Empresas investem em governança e infraestrutura para se adequar à LGPD
Fonte: Valor Econômico
A área de recuperação de crédito e cobrança não foi pega de surpresa pela LGPD. Algumas empresas já vinham se preparando antes mesmo de o projeto de lei tramitar no Congresso Nacional. Investimentos em ferramentas contra vazamento e perda de dados, adequação de processos de manipulação de informações sensíveis e capacitação de pessoal fizeram parte do cardápio de soluções adotadas. Os desafios agora dependeriam, na opinião de alguns executivos do setor, da regulamentação das regras ou da criação de um órgão regulador, como prevê a legislação, e de uma adaptação cultural do mercado e dos consumidores.

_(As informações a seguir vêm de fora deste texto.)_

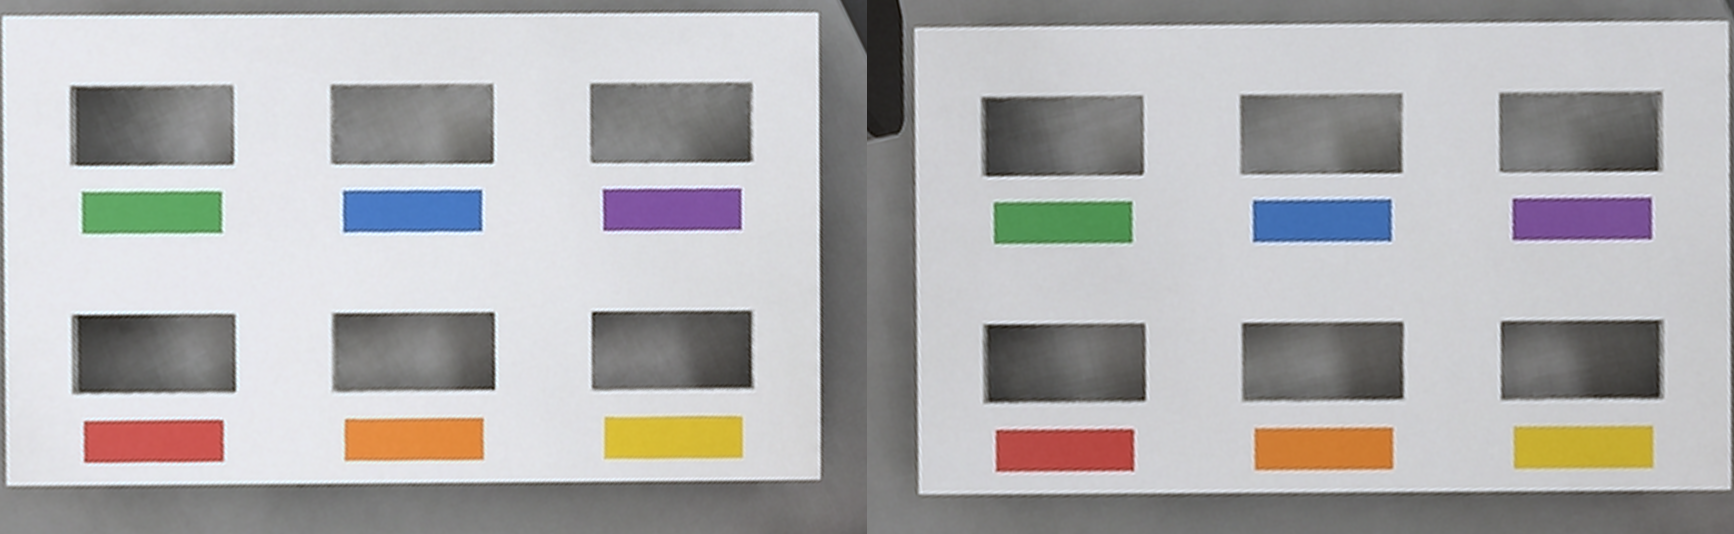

“O que muda com a lei é o empoderamento do titular do dado”, diz Vivian Meira Moraes, gerente da área jurídica e responsável pelas ações de LGPD no SPC Brasil, operadora de recuperação de crédito que tem banco de dados com 26 milhões de pessoas jurídicas e outras 180 milhões de pessoas físicas cadastradas. “A lei não estabelece que haja consentimento para o uso do dado, mas obriga a uma maior transparência de como ele será tratado”, afirma Vanessa Butalla, diretora jurídica da Serasa Experian, líder na América Latina em serviços de informações que responde a 6 milhões de consultas por dia de 500 mil clientes.
“A LGPD é uma oportunidade de competitividade com Europa e EUA, que já têm leis de proteção de dados e exigem paridade dos parceiros de negócios”, diz Dirceu Gardel, presidente da Boa Vista, operadora com mais de 150 mil clientes e 100 milhões de pessoas físicas no Cadastro Positivo, o banco de dados com histórico de pagamentos que agiliza a análise de crédito. “A mudança cultural gerada pela lei será um ativo”, afirma Tiago Fontoura da Silva, gerente de infraestrutura e responsável pelo projeto de LGPD da Hoepers, empresa gaúcha criada em 1982 com foco na recuperação de crédito.
Na Serasa Experian, um grupo multidisciplinar de 80 funcionários começou a cuidar da lei um ano antes de ela ser aprovada. Houve investimento em tecnologia, mas também em treinamento. A experiência da empresa no Reino Unido e nos EUA ajudou nas soluções. Há arestas que precisam ser aparadas por um fórum de discussões ou pela agência reguladora prevista pela LGPD. “Um dos 50 pontos da lei estabelece a portabilidade do dado, mas nada define como se dá a portabilidade, se ela é do titular ou da recuperadora de crédito ou da empresa que deu o crédito”, diz Vanessa Butalla.
A Boa Vista, há 60 anos no mercado brasileiro de recuperação de crédito, implementou um programa de adequação à LGPD desde dezembro de 2018. O processo revisou mais de 380 procedimentos. “Já estamos 100% enquadrados à legislação”, diz Dirceu Gardel, da Boa Vista. A empresa confia na armazenagem de dados em nuvem em parceria com Google para garantir práticas internacionais de segurança e privacidade.
O SPC Brasil, também com 60 anos de atuação no setor, investiu na governança de dados e em infraestrutura para se adequar à LGPD. “A lei tem como fundamento, além da privacidade, a livre iniciativa e os negócios. Quando há regra é mais simples para os negócios”, afirma Vivian Meira Moraes, do SPC Brasil. O treinamento também foi um foco importante por causa das exigências de transparência previstas na LGPD. Embora não tenha previsto mudanças nas modelagens de scores, que definem as chances de o consumidor pagar as contas corretamente, a lei garante ao titular do dado o direito de saber que informações foram usadas na confecção do seu perfil.
A Hoepers, que agora é especializada na aquisição e administração de carteiras de títulos vencidos, só usa informações do próprio banco de dados para estabelecer o escore dos consumidores. Muitas das providências previstas pela LGPD já tinham sido incorporadas pelo grupo. Os investimentos na segurança da informação começaram em 2010. “Classificar os dados sensíveis e estruturar as informações também são desafios na adequação à lei”, afirma Silva.